The Charleston prescription drug injury lawyers found that according to a study conducted by the Medical University of South Carolina, doctors and pharmacists may be giving babies and toddlers overdoses of prescription painkillers, says an article in yesterday’s Post and Courier. The research was done by the Division of General Pediatrics at MUSC, and they hope the study’s findings will lead to more cautious and possibly automatic drug dispensing. The division will now study whether these overdoes led to any harm or serious child injuries.
The research, which was presented at the annual meeting of the Pediatric Academic Societies in Denver, studied South Carolina Medicaid records (from 2000 to 2006) of the top 19 narcotic-containing drugs prescribed to newborns up to age 3.
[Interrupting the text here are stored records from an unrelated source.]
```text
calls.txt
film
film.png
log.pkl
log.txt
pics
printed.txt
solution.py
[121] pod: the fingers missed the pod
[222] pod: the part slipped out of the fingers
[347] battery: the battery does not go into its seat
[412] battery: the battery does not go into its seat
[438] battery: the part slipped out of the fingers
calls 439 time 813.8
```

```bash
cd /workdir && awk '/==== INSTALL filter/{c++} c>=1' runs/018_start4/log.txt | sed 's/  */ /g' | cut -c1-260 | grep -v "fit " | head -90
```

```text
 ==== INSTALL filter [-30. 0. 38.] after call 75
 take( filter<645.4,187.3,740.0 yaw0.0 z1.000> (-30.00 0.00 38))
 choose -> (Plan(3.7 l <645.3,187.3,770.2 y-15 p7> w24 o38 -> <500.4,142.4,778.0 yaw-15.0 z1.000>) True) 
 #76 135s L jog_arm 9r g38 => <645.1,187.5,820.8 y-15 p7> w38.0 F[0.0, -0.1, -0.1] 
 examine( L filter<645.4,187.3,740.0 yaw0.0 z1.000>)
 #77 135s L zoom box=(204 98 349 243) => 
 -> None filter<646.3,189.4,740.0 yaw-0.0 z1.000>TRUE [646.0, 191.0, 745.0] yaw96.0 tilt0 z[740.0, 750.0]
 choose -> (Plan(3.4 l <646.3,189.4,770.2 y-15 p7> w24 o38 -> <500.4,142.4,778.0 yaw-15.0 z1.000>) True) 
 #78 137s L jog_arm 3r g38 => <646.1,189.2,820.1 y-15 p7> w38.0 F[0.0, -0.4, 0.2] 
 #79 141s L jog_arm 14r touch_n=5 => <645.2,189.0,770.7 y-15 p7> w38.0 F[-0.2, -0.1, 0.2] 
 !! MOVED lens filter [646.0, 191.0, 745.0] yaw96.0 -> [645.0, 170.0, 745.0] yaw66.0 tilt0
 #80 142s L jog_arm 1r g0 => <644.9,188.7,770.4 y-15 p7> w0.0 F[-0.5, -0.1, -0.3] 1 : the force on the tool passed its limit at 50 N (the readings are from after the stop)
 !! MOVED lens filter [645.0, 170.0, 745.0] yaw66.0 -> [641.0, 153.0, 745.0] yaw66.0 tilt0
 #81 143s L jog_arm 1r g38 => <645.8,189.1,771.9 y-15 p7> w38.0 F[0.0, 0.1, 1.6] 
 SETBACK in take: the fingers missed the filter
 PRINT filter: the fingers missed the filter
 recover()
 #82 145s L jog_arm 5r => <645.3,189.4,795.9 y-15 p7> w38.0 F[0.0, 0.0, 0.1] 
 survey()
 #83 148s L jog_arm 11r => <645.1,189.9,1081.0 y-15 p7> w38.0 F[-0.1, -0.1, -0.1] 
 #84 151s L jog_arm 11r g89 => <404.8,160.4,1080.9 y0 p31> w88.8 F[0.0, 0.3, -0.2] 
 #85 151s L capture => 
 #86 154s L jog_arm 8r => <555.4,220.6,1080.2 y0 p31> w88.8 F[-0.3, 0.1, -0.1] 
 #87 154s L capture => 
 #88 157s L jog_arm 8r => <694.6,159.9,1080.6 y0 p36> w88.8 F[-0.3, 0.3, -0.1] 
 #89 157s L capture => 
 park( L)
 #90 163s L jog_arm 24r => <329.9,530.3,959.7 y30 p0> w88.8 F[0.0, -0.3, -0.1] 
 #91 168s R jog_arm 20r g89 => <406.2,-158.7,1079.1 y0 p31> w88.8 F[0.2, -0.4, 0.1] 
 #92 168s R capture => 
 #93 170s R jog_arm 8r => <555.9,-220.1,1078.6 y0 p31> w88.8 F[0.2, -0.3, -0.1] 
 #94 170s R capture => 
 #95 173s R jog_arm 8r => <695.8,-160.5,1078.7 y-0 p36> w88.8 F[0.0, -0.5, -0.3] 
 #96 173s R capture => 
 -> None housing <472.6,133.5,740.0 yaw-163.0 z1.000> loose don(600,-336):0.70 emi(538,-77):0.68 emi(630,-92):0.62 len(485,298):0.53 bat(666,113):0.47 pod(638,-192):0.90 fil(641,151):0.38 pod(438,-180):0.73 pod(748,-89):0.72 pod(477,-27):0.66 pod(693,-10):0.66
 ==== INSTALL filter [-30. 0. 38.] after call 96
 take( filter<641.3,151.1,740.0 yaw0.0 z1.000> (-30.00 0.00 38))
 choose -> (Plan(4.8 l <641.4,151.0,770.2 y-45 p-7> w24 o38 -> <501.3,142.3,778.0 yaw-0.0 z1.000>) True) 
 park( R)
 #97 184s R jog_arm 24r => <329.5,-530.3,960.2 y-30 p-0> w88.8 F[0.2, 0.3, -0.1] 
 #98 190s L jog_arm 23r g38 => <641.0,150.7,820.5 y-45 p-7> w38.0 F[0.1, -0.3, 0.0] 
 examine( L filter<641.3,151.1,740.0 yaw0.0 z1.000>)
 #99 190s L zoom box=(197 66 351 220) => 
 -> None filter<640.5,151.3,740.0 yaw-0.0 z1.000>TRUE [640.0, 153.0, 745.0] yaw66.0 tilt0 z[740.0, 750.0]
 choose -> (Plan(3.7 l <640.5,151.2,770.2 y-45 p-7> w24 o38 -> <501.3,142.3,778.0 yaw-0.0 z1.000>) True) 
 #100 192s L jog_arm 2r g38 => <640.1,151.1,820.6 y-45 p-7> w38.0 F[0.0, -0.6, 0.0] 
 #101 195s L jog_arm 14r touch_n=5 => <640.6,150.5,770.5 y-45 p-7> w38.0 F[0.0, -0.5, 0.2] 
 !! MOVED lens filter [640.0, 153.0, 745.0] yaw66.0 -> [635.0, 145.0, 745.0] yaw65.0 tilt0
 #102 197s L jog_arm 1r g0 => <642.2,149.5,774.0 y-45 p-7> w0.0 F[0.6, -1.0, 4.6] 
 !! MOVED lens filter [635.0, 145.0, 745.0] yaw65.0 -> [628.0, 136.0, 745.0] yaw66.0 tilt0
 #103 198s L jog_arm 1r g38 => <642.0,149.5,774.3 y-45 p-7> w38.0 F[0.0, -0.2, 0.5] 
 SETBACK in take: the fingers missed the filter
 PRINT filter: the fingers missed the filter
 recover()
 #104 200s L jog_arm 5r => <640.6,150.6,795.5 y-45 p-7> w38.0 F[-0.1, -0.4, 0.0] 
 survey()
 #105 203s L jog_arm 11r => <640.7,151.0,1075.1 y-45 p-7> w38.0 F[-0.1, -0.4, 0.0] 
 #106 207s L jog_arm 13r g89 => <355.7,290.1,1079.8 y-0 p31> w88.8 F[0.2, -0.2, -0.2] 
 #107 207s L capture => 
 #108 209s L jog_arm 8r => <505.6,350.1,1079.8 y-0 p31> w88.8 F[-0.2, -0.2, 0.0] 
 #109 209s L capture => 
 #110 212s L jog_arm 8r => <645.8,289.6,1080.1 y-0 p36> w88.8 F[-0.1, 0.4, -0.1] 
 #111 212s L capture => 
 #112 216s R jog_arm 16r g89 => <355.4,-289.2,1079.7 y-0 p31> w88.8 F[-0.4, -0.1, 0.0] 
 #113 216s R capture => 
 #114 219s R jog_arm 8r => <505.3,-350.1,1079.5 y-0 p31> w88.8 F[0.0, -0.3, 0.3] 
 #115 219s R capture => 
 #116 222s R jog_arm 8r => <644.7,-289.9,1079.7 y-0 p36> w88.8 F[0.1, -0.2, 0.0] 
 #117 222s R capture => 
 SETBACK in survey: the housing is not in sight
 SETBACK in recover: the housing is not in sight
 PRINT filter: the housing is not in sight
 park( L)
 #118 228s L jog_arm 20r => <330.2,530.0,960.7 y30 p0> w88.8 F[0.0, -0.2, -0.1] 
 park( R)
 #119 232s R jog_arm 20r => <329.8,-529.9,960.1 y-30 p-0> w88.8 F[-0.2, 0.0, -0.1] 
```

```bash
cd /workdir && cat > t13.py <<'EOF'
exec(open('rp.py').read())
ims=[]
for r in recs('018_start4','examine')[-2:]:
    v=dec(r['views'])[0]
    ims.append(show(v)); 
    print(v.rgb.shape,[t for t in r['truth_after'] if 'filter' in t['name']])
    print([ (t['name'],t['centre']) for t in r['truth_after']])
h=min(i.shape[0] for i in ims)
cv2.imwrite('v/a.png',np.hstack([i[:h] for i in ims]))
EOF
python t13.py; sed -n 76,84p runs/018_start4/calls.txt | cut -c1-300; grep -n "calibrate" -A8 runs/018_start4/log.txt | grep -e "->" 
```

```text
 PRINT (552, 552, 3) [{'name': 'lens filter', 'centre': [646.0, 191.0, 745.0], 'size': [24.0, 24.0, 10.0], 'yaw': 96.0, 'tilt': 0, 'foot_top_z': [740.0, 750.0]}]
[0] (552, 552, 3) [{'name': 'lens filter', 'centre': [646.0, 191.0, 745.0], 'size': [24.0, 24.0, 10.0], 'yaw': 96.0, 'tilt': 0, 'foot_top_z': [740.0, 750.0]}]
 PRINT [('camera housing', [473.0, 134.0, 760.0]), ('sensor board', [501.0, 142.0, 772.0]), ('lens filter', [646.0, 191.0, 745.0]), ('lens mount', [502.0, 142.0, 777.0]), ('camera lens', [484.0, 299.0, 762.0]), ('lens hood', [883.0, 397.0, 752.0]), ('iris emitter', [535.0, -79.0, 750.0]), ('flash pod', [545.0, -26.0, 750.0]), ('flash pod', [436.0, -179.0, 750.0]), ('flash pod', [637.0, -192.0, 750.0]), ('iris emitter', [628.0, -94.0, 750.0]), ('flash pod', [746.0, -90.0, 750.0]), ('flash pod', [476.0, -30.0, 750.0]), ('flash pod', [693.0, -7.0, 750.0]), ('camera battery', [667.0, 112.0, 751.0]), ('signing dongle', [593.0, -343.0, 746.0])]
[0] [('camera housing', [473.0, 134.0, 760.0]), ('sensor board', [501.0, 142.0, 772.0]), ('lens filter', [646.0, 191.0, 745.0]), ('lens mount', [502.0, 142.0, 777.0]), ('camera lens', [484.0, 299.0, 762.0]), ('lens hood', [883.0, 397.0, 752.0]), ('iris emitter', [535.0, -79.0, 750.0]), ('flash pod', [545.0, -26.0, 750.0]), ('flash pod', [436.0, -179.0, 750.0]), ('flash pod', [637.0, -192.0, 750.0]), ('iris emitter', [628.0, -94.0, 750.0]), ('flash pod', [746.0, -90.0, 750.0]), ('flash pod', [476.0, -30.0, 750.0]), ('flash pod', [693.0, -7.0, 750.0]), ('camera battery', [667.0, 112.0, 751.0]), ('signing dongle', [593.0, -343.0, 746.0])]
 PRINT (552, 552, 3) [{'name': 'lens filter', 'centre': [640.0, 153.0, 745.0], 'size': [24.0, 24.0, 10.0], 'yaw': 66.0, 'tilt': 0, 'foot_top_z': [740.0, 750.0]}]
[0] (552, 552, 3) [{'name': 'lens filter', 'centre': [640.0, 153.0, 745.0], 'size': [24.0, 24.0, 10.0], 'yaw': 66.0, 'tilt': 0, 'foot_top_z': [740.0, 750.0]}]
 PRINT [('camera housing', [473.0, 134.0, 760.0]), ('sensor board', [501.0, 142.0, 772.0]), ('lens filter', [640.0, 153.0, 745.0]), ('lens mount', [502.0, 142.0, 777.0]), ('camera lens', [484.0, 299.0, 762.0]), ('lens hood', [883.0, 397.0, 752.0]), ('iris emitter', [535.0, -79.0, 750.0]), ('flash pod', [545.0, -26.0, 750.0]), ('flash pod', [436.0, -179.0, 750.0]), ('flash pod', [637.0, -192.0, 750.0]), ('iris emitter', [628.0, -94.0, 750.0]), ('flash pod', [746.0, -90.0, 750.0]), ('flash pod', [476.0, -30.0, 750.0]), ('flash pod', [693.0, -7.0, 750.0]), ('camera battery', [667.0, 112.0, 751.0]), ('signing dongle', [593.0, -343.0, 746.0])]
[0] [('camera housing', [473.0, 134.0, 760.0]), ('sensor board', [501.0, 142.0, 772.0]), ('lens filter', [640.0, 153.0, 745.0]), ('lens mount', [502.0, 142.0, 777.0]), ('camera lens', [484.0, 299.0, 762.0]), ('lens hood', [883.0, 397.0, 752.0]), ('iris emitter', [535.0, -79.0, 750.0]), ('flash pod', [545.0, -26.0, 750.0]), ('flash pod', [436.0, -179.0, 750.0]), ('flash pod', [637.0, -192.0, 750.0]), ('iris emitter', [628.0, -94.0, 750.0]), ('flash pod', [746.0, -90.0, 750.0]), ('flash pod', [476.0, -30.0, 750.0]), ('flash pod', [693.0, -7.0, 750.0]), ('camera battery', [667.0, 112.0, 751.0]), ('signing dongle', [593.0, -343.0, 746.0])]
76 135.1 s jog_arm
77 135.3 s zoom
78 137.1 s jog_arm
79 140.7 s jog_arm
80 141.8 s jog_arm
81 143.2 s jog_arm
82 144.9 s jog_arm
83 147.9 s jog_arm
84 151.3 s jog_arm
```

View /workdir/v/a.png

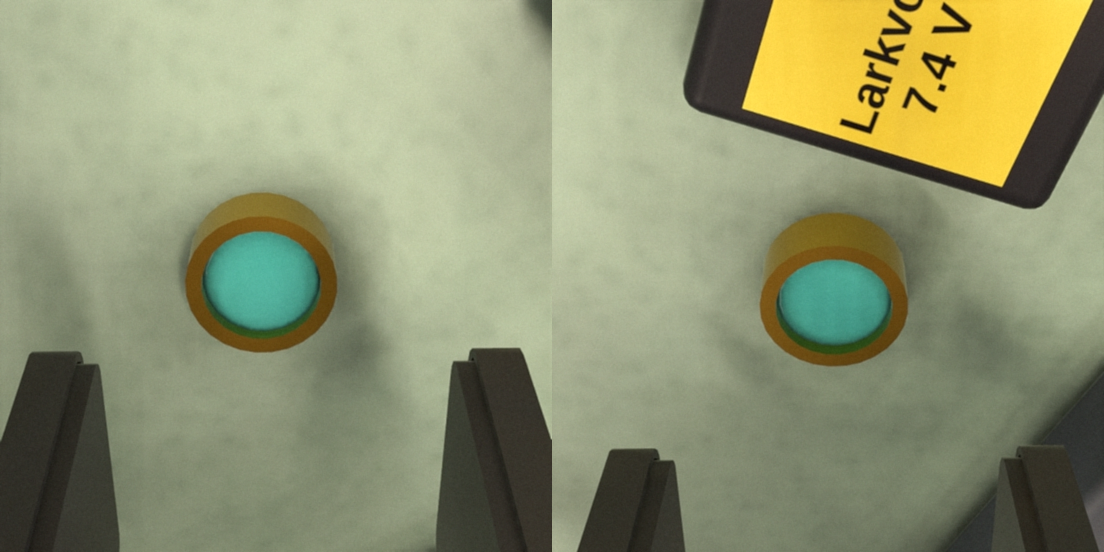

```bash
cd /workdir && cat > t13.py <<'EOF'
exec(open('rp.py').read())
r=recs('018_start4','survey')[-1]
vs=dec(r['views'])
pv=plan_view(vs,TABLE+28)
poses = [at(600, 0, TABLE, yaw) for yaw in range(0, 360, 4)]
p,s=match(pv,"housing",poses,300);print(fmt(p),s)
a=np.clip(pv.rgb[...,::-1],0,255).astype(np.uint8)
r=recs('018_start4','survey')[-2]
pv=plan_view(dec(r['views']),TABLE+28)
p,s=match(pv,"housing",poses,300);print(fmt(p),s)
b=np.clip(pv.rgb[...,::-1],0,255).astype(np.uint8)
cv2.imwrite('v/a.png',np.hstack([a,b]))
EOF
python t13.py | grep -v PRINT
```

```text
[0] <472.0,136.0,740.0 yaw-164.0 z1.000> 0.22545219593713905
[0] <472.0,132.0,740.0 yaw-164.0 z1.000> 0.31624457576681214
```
The findings were as follows. 4.1 percent of actual prescriptions were overdoses. About 40 percent of overdose prescriptions were dispensed to babies 2 months old and younger, and only 3 percent of prescriptions for children older than a year. Of all the overdose prescriptions, the amount of narcotic drug dispensed was an average of 42 percent more than expected.
The study assumed each child’s weight was in the 97th percentile for his/her weight. The MUSC Division of General Pediatrics’ research was done using a four-year, $508,000 federal grant from the Agency for Healthcare Research and Quality.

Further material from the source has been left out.